Comunistas querem mudar o mundo e para isso é preciso mudar as ideias dominantes. As atitudes da direção do PCdoB em Santa Catarina nos últimos tempos em nada contribuem para romper a alienação reinante. Eram oposição aos Amim, depois se aliam com eles; compactuam em silêncio com os desmandos de Luiz Henrique e no finzinho do governo se fazem de oposição; se aliam de novo ao PMDB contra o PSD no segundo turno de Florianópolis com a promessa de uma secretaria, mas são derrotados. Sem nenhum compromisso com a coerência, o vereador aceita cargo na prefeitura do PSD e é expulso por isso, mas menos de um mês depois a mesma direção decide se aliar com o PSD para a eleição deste ano. O mais incrível de tudo é ver as caras de pau de gente que se diz comunista defendendo essa política esquizofrênica, como se dela dependesse o futuro da humanidade, ou do governo Dilma.

Para os comunistas os cargos parlamentares são espaços para plantar polêmicas, denunciar injustiças, desmascarar as manobras anti-povo e anti-trabalhadores, apresentar projetos que coloquem em cheque o sistema e seus representantes e mobilizar a sociedade para defender mudanças. Assim é possível usar um jogo roubado para ampliar a consciência da classe que a direita e a mídia tanto temem e tanto se esforçam por impedir. O que tem feito nossos parlamentares neste sentido? Quais projetos polêmicos foram apresentados? Quantas vezes chamamos as massas para a mobilização em defesa de seus interesses objetivos? Não percamos tempo tentando lembrar. Nossos parlamentares não entram em bola dividida para não prejudicar os acordos de gabinete com inimigos ideológicos da classe que deveriam representar. Jogam o jogo e aceitam as regras.

Não são comunistas como eu aprendi a ser nos meus 33 anos de militância.

Com a direita, NUNCA! Respeitar decisões do partido? Só se forem sérias e coerentes. Os torturadores sempre se defenderam dizendo que “obedeciam ordens”. Criaram até a teoria da “obediência devida” na Argentina. Se até o Direito diz que ninguém é obrigado a obedecer ordens manifestamente ilegais, este princípio se aplica também na Política. Não sigo orientações manifestamente contrárias aos princípios que me fizeram comunista. Ao contrário, porque sou comunista, por coerência, tenho obrigação de descumprí-las e denunciá-las.

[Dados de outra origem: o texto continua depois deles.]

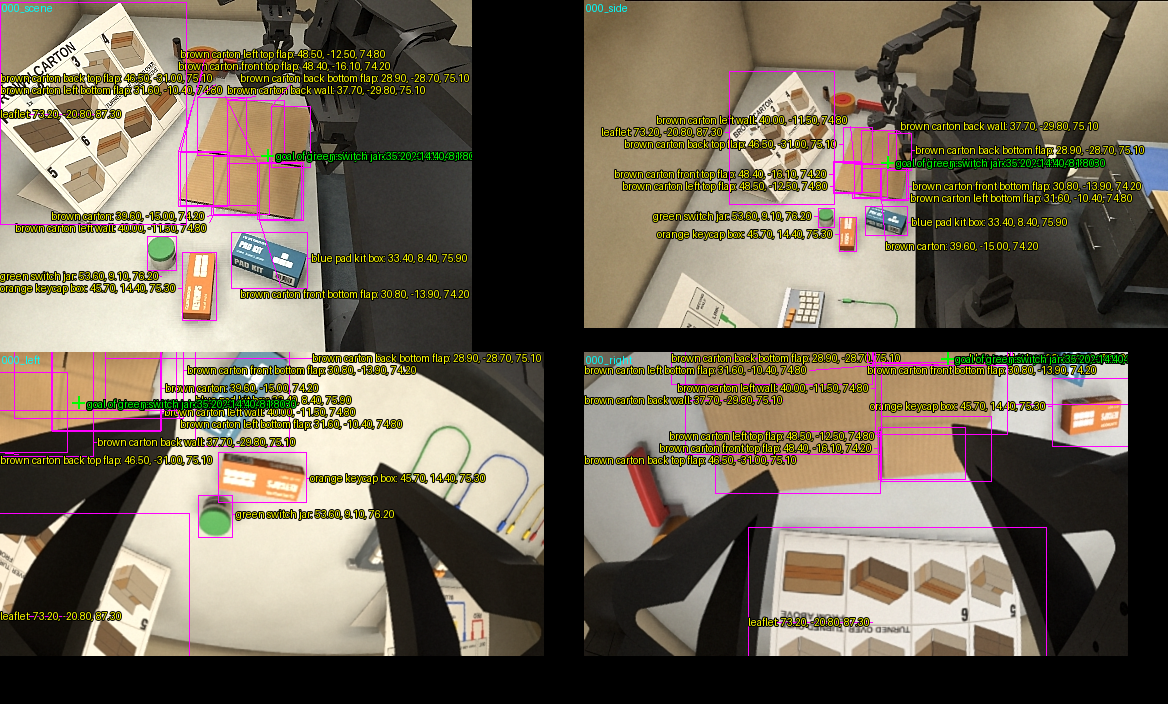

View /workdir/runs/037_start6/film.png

Não voto em candidatos de direita nem em quem se alia a eles. Acho que ninguém que se considera de esquerda deve votar em quem trai nossa classe. Ajudar a eleger governos de direita não contribui para a luta dos trabalhadores. Não votarei nos candidatos do PCdoB em Santa Catarina que defenderam esta aliança com opressores. E não me venham com seus ridículos argumentos pois eles ofendem a inteligência de qualquer um. Talvez a única forma de depurar a sucata ideológica em que se transformou o PCdoB catarinense e resgatar os princípios que movem um partido de classe seja não eleger ninguém. Pode ser que assim, sem ter mais nenhum interesse pessoal em cargos ou vantagens materiais, os oportunistas sigam em frente, procurem partidos mais apropriados aos seus anseios eleitoreiros e deixem o partido comunista para os trabalhadores organizarem a luta da classe cujas principais batalhas se dão nos locais de trabalho e nas ruas e não no parlamento. Certa vez fiz uma reportagem numa fundição, dessas onde se derrete ferro para moldar peças. Quando vi uma montanha de sucata na fábrica perguntei do que se tratava. Explicaram que é melhor derreter ferro que já foi fundido uma vez pois ele tem menos impurezas que o minério bruto.

A foice e o martelo do PCdoB podem ter virado sucata pelo mau uso, mas as ideias que este símbolo representa ainda são a melhor substância para transformar o mundo.